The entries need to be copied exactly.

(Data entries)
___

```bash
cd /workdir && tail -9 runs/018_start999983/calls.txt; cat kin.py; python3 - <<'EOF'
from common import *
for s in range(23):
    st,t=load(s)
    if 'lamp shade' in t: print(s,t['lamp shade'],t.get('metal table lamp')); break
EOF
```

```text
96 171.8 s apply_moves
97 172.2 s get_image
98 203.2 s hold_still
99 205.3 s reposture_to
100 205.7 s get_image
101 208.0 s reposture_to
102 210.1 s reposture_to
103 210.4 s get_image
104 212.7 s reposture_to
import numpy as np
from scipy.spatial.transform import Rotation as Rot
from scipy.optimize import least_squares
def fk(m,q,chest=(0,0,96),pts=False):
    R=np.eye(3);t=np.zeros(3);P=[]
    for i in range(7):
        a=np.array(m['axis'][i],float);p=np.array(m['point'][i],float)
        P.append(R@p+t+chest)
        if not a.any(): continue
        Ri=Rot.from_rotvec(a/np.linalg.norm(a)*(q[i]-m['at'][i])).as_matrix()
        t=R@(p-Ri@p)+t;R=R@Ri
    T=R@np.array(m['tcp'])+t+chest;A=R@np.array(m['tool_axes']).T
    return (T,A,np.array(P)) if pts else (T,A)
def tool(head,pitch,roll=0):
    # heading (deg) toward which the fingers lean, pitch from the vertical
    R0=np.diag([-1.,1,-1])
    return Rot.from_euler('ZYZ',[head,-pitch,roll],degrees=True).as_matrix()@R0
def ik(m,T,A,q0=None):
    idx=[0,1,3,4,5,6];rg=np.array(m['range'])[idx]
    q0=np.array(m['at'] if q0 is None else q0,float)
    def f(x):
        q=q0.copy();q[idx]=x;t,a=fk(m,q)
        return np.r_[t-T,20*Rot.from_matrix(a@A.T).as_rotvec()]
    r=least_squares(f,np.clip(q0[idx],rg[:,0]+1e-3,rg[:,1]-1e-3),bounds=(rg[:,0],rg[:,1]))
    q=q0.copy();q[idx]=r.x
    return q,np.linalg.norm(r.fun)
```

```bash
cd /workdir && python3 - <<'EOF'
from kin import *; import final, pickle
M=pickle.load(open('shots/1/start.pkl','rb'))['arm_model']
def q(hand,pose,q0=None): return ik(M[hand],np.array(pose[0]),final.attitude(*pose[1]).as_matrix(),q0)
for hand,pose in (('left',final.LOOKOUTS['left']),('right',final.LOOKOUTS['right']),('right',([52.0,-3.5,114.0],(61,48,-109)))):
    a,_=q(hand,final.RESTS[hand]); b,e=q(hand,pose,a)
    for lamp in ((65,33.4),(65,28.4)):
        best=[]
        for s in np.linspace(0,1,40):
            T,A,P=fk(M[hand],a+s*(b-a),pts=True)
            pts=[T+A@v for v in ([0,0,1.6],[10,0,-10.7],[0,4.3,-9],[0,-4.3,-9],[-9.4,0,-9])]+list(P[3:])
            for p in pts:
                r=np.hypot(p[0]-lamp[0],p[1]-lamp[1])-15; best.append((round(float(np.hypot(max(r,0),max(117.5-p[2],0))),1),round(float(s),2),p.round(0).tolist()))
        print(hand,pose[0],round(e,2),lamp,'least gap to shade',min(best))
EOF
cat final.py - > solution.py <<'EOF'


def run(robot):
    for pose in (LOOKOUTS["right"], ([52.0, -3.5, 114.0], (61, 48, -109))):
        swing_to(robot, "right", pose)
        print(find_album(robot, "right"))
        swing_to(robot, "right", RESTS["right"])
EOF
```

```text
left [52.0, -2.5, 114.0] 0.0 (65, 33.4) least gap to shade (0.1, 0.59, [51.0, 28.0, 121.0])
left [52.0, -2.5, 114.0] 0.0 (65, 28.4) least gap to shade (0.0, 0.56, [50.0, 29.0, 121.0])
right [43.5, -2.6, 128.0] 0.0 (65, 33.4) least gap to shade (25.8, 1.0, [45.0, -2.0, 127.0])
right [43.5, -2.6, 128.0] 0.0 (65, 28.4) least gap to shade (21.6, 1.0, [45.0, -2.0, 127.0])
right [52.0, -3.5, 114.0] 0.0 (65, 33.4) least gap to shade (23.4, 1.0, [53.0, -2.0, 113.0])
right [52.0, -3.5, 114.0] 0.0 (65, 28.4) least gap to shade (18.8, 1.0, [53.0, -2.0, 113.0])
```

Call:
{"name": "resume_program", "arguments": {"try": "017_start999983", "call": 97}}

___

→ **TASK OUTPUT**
```bash
cd /workdir && tail -9 runs/018_start999983/calls.txt; cat kin.py; python3 - <<'EOF'
from common import *
for s in range(23):
    st,t=load(s)
    if 'lamp shade' in t: print(s,t['lamp shade'],t.get('metal table lamp')); break
EOF
```

```text
96 171.8 s apply_moves
97 172.2 s get_image
98 203.2 s hold_still
99 205.3 s reposture_to
100 205.7 s get_image
101 208.0 s reposture_to
102 210.1 s reposture_to
103 210.4 s get_image
104 212.7 s reposture_to
import numpy as np
from scipy.spatial.transform import Rotation as Rot
from scipy.optimize import least_squares
def fk(m,q,chest=(0,0,96),pts=False):
    R=np.eye(3);t=np.zeros(3);P=[]
    for i in range(7):
        a=np.array(m['axis'][i],float);p=np.array(m['point'][i],float)
        P.append(R@p+t+chest)
        if not a.any(): continue
        Ri=Rot.from_rotvec(a/np.linalg.norm(a)*(q[i]-m['at'][i])).as_matrix()
        t=R@(p-Ri@p)+t;R=R@Ri
    T=R@np.array(m['tcp'])+t+chest;A=R@np.array(m['tool_axes']).T
    return (T,A,np.array(P)) if pts else (T,A)
def tool(head,pitch,roll=0):
    # heading (deg) toward which the fingers lean, pitch from the vertical
    R0=np.diag([-1.,1,-1])
    return Rot.from_euler('ZYZ',[head,-pitch,roll],degrees=True).as_matrix()@R0
def ik(m,T,A,q0=None):
    idx=[0,1,3,4,5,6];rg=np.array(m['range'])[idx]
    q0=np.array(m['at'] if q0 is None else q0,float)
    def f(x):
        q=q0.copy();q[idx]=x;t,a=fk(m,q)
        return np.r_[t-T,20*Rot.from_matrix(a@A.T).as_rotvec()]
    r=least_squares(f,np.clip(q0[idx],rg[:,0]+1e-3,rg[:,1]-1e-3),bounds=(rg[:,0],rg[:,1]))
    q=q0.copy();q[idx]=r.x
    return q,np.linalg.norm(r.fun)
```

```bash
cd /workdir && python3 - <<'EOF'
from kin import *; import final, pickle
M=pickle.load(open('shots/1/start.pkl','rb'))['arm_model']
def q(hand,pose,q0=None): return ik(M[hand],np.array(pose[0]),final.attitude(*pose[1]).as_matrix(),q0)
for hand,pose in (('left',final.LOOKOUTS['left']),('right',final.LOOKOUTS['right']),('right',([52.0,-3.5,114.0],(61,48,-109)))):
    a,_=q(hand,final.RESTS[hand]); b,e=q(hand,pose,a)
    for lamp in ((65,33.4),(65,28.4)):
        best=[]
        for s in np.linspace(0,1,40):
            T,A,P=fk(M[hand],a+s*(b-a),pts=True)
            pts=[T+A@v for v in ([0,0,1.6],[10,0,-10.7],[0,4.3,-9],[0,-4.3,-9],[-9.4,0,-9])]+list(P[3:])
            for p in pts:
                r=np.hypot(p[0]-lamp[0],p[1]-lamp[1])-15; best.append((round(float(np.hypot(max(r,0),max(117.5-p[2],0))),1),round(float(s),2),p.round(0).tolist()))
        print(hand,pose[0],round(e,2),lamp,'least gap to shade',min(best))
EOF
cat final.py - > solution.py <<'EOF'


def run(robot):
    for pose in (LOOKOUTS["right"], ([52.0, -3.5, 114.0], (61, 48, -109))):
        swing_to(robot, "right", pose)
        print(find_album(robot, "right"))
        swing_to(robot, "right", RESTS["right"])
EOF
```

```text
left [52.0, -2.5, 114.0] 0.0 (65, 33.4) least gap to shade (0.1, 0.59, [51.0, 28.0, 121.0])
left [52.0, -2.5, 114.0] 0.0 (65, 28.4) least gap to shade (0.0, 0.56, [50.0, 29.0, 121.0])
right [43.5, -2.6, 128.0] 0.0 (65, 33.4) least gap to shade (25.8, 1.0, [45.0, -2.0, 127.0])
right [43.5, -2.6, 128.0] 0.0 (65, 28.4) least gap to shade (21.6, 1.0, [45.0, -2.0, 127.0])
right [52.0, -3.5, 114.0] 0.0 (65, 33.4) least gap to shade (23.4, 1.0, [53.0, -2.0, 113.0])
right [52.0, -3.5, 114.0] 0.0 (65, 28.4) least gap to shade (18.8, 1.0, [53.0, -2.0, 113.0])
```

Call:
{"name": "resume_program", "arguments": {"try": "017_start999983", "call": 97}}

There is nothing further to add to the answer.